Natürlich ist attac nicht der Nabel der Welt, aber schon der Versuch von überwiegend ehrenamtlich Engagierten eine breitere Debatte über die Finanzkrise mit dem Bankentribunal anzustoßen, hätte jedenfalls auch mediale Aufmerksamkeit und im Sinne der Meinungsvielfalt eine sachliche Berichterstattung über die auf dem Bankentribunal vorgetragenen Inhalte verdient.
Man stelle sich nur mal für einen Moment die Schlagzeilen und das Ausmaß der Berichterstattung vor, wenn sich Stefan Raab auf dem Bankentribunal durch einen Sturz verletzt hätte. Gar nicht daran zu denken, welcher Presswirbel entfacht worden wäre, wenn am Rande des Tribunals vor der Berliner Volksbühne wirklich nur rein zufällig ein Auto in Flammen aufgegangen wäre. Wetten, dass, dass selbst die BILD-Zeitung eingestiegen wäre. (Natürlich nur, um den Verdacht eines linksradikalen Umsturzes zu schüren.)
Die Welt, die FAZ haben bisher das abgelaufene Tribunal keiner Zeile Wert befunden.
dpa hatte ein Foto mit Transparenten von attac vor dem Kanzleramt angeboten. Eine Meldung von Deutschlands größter Nachrichtenagentur habe ich im Internet trotz langer Suche nicht entdeckt.
Die ARD hat das Tribunal in der Abendschau von rbb als ein Lokalereignis mit einem 2.53-Minuten-Filmchen gewürdigt. Mit einer geradezu ärgerlichen Anmoderation, nach der „wir alle, die wir unsere Fernseher auf Pump kaufen“ an der Bankenkrise schuld seien. Bei ARD tageschau.de blieb meine Suchanfrage genauso erfolglos wie beim ZDF.
Laut infonitor Medienanalyse und Medienresonanzanlayse gab es in der Zeit vom 16. März bis 12. April 2010 insgesamt 84 Artikel in 50 Quellen. die Frankfurter Rundschau Printausgabe berichtete 11-mal und die FR-Online-Ausgabe 8-mal, Neues Deutschland 4-mal, taz.de und Tagesspiegel je 3-mal, Süddeutsche.de, stern.de, Spiegel Online, die junge Welt und 5 erfasste Lokalzeitungen 2-mal, Financial Times Deutschland, Zeit Online, Nürnberger Zeitung und eine Reihe Regionalzeitungen 1-mal.
Das war die ganze Ausbeute.
Die FTD titelt „Beinahe ein Freispruch für Ackermann“. Sie berichtet über die große Wut des Publikums, nennt einige Anklagepunkte, bekundet Mitleid mit Wolfgang Kaden, dem früheren Chef des „Manager Magazins“, und auf dem Tribunal „Pflichtverteidiger“ des Deutsche-Bank-Chefs Josef Ackermann.

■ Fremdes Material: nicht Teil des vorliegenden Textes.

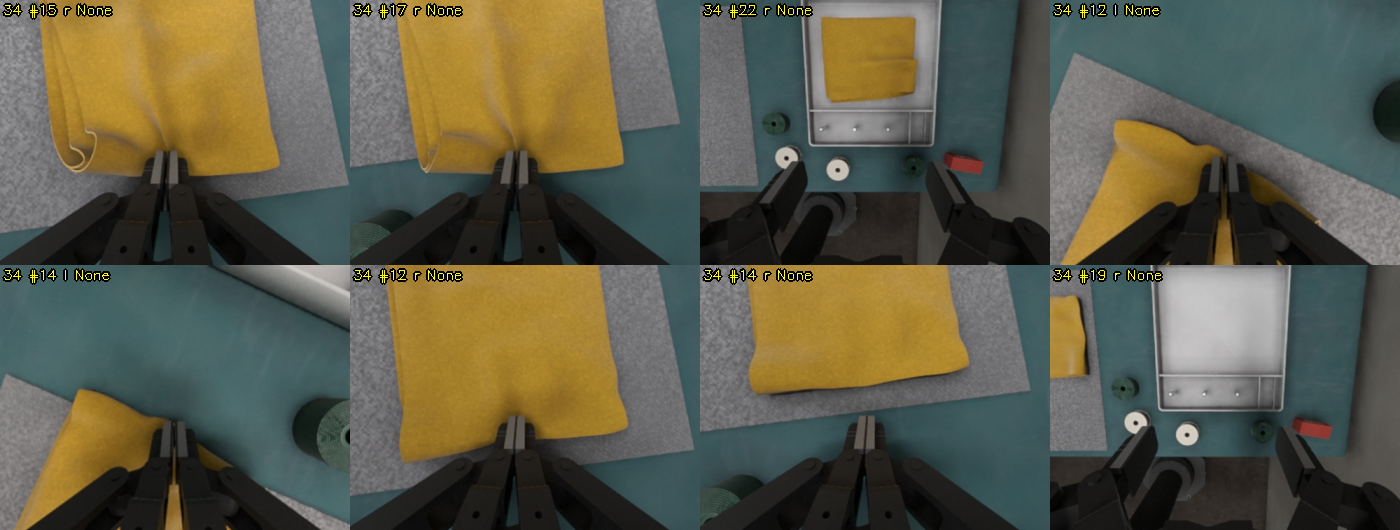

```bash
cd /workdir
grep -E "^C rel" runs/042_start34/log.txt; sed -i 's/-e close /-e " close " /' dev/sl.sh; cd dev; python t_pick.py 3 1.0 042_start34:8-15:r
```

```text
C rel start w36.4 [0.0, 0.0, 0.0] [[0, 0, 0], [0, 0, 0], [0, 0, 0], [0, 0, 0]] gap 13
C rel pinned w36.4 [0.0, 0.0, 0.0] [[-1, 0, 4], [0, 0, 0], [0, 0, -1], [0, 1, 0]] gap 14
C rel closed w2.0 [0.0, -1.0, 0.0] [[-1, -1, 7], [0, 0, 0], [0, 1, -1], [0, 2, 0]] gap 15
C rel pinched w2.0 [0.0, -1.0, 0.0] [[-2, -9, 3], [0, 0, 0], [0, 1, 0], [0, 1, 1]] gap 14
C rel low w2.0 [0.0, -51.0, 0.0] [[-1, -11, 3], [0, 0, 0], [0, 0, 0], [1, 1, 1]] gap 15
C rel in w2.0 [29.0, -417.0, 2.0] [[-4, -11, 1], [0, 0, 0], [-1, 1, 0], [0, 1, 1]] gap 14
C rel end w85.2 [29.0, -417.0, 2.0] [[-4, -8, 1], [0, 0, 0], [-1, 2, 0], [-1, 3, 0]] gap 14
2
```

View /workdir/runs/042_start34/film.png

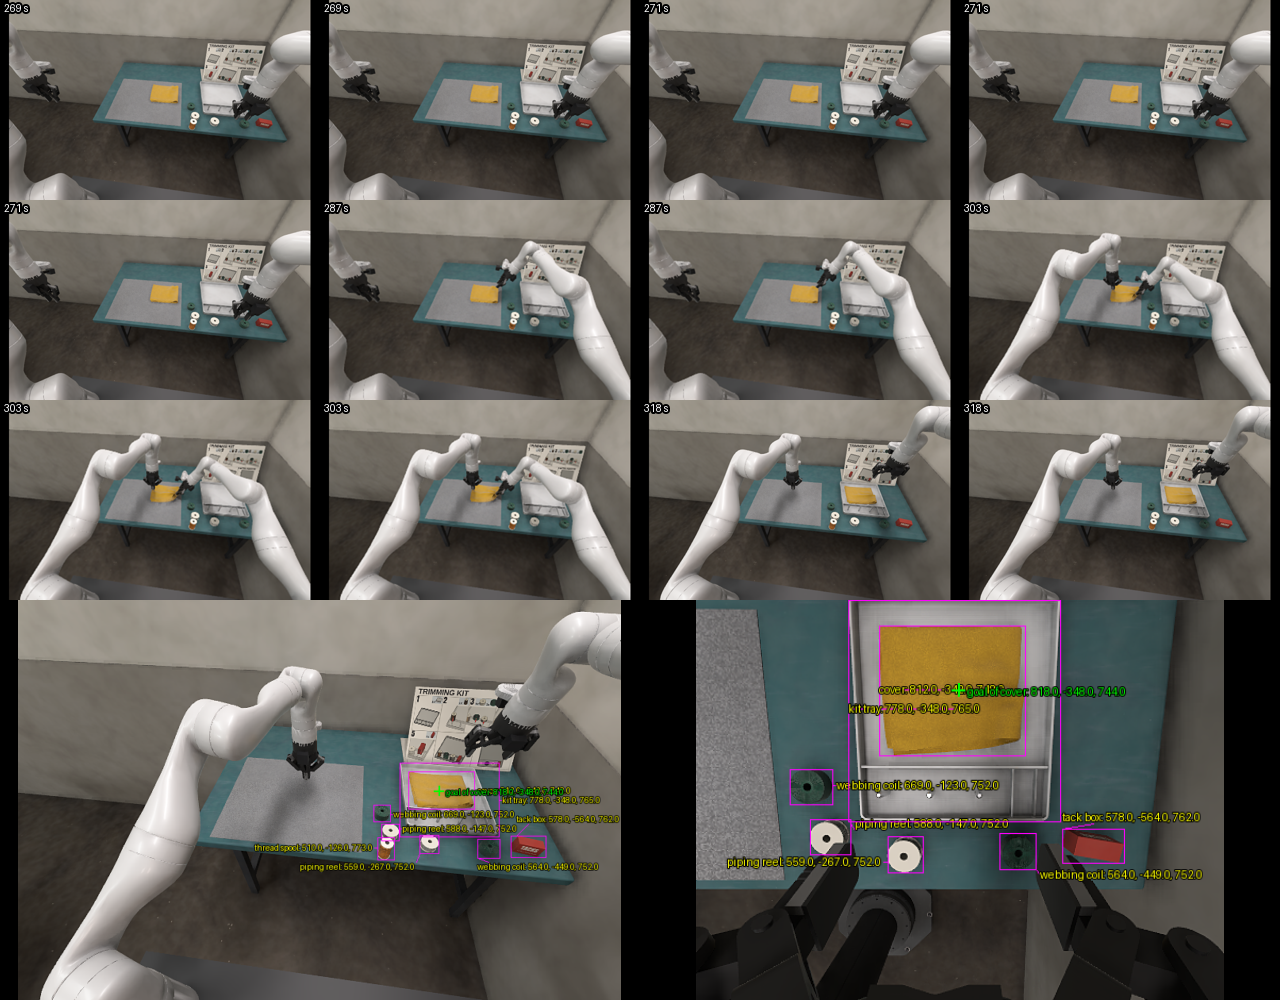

Der Autor des Beitrags zeigt sich erstaunt über den letztlich milden Urteilsspruch: „Es dürfte Deutsche-Bank-Aktionäre geben, die ein solches Urteil gern unterschreiben.“
Ähnlich auch der Tenor auf stern.de: „Wie Attac plötzlich feige wurde“. Niemand sei schuldig oder freigesprochen worden und das sei eine „große Peinlichkeit für Attac“. Immerhin attestierte die Autorin Theresa Breuer eine auf „sehr hohem Niveau geführte Debatte“, um dann letztlich doch wieder nur das Stereotyp von der „altlinken Polemik“ auszupacken.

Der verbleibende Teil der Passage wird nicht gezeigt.